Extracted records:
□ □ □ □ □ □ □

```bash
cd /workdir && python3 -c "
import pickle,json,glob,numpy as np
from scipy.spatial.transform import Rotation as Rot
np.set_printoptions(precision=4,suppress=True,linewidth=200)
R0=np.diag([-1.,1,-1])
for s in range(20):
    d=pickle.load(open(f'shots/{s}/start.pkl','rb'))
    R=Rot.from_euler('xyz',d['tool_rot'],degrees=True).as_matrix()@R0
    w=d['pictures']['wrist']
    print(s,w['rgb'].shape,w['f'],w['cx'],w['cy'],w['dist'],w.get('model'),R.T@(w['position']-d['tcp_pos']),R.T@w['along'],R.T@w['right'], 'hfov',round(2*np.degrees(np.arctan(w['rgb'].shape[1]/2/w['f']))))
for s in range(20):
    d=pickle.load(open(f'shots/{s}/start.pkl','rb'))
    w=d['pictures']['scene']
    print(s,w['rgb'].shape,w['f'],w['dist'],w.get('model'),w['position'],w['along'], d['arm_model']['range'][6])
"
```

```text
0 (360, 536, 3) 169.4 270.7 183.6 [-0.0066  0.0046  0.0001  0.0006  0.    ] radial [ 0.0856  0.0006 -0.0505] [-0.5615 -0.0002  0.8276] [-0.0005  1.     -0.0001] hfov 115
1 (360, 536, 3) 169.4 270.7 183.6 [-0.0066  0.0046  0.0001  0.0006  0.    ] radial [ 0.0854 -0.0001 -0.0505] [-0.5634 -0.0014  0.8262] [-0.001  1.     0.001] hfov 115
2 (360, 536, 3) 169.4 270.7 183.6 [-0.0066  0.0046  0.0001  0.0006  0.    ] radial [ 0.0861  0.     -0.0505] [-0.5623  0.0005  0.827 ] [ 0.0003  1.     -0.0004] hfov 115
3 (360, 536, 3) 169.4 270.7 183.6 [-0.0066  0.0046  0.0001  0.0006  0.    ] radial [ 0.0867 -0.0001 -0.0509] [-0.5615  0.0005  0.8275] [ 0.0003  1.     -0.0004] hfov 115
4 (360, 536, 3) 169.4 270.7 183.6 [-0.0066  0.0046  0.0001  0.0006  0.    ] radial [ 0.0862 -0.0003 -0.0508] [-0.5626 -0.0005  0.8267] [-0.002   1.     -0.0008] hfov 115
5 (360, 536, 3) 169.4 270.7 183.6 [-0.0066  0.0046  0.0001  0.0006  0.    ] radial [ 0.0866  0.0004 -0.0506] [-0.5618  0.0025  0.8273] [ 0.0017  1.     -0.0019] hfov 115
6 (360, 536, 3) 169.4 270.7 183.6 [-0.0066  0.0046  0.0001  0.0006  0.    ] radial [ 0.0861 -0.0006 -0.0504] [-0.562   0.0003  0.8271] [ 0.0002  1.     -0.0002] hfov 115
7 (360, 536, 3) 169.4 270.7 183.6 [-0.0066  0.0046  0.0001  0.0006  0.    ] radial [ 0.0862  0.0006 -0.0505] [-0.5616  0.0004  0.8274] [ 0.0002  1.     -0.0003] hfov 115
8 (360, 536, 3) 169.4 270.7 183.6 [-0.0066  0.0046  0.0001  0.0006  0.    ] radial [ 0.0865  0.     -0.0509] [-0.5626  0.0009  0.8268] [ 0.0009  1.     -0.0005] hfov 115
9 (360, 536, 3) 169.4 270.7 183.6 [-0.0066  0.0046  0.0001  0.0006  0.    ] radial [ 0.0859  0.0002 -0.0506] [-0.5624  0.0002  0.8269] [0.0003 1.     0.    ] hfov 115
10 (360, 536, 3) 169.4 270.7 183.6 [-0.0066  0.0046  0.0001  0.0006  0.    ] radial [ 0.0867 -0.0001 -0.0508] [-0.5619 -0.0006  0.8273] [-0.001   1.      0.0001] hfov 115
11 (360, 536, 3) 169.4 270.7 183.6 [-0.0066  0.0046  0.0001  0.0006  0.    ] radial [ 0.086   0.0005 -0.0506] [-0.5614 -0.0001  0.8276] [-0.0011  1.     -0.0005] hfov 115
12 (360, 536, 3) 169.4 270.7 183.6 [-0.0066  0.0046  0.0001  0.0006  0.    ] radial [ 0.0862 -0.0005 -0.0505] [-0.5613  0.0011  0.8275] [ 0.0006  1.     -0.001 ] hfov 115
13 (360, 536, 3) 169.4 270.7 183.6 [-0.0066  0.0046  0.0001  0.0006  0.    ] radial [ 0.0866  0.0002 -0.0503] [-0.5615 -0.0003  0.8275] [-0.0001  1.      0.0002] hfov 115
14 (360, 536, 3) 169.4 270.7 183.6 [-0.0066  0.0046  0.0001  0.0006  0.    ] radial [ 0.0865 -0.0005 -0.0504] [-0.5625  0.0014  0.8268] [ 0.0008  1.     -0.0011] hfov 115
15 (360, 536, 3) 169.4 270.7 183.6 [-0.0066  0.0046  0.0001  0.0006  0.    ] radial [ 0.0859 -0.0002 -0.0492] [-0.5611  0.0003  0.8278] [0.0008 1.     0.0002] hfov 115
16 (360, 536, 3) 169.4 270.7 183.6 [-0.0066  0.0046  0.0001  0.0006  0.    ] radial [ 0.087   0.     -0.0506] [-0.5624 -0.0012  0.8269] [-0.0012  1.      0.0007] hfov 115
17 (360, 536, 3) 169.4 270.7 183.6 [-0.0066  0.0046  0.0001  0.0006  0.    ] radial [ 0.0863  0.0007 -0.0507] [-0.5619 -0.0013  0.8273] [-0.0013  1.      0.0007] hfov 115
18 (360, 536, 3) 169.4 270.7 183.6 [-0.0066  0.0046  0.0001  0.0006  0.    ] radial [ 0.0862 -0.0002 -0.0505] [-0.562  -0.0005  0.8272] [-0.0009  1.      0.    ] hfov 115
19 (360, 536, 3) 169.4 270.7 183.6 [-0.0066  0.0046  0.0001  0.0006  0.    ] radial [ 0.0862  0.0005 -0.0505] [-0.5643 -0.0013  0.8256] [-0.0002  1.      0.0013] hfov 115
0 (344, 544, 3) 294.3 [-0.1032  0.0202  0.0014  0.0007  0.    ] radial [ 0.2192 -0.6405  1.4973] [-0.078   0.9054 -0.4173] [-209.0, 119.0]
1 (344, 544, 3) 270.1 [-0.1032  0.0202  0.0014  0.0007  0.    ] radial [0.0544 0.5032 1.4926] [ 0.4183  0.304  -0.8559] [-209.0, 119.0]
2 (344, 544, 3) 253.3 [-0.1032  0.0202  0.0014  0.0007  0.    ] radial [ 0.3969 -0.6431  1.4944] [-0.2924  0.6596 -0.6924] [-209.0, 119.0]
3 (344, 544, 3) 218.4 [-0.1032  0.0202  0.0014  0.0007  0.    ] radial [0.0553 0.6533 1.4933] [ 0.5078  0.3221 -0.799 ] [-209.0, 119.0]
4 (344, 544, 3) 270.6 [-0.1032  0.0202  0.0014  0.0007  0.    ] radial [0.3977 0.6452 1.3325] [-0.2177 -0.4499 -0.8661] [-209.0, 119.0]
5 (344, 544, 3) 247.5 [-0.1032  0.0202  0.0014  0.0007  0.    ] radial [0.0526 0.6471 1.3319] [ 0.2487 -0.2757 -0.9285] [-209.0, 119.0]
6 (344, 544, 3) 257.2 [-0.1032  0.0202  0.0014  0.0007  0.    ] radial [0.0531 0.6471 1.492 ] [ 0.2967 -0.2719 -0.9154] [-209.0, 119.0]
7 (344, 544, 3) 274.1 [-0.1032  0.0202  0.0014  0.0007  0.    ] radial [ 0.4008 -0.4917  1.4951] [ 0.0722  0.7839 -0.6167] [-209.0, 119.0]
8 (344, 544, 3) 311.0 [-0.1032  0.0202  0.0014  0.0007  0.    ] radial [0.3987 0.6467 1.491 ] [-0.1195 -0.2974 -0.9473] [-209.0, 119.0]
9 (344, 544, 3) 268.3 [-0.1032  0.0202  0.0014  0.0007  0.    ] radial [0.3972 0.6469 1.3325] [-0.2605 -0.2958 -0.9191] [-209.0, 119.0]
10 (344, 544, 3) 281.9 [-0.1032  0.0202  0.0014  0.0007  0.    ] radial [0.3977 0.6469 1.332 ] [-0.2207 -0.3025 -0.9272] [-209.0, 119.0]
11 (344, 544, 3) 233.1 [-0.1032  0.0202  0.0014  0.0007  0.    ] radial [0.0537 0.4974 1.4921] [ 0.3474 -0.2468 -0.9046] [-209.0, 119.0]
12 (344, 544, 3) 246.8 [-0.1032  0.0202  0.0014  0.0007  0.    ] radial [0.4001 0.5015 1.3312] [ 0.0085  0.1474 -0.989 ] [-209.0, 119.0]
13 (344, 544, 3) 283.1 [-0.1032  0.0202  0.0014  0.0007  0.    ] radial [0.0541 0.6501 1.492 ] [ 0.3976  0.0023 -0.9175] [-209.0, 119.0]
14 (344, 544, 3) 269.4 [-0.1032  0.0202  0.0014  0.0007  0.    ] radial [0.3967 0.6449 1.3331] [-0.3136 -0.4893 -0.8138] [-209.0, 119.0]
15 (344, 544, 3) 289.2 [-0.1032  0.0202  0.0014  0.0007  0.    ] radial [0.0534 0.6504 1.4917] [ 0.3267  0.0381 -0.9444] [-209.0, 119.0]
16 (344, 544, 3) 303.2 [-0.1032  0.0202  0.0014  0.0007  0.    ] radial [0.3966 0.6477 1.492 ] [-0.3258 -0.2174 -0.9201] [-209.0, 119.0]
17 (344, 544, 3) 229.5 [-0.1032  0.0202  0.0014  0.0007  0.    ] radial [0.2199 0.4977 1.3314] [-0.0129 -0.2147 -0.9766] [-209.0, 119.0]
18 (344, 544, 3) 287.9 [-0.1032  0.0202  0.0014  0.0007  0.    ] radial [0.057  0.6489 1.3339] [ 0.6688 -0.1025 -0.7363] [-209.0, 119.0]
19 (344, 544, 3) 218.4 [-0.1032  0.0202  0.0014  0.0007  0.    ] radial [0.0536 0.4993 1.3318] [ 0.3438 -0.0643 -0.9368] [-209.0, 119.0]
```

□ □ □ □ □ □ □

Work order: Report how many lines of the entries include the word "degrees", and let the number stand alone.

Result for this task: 2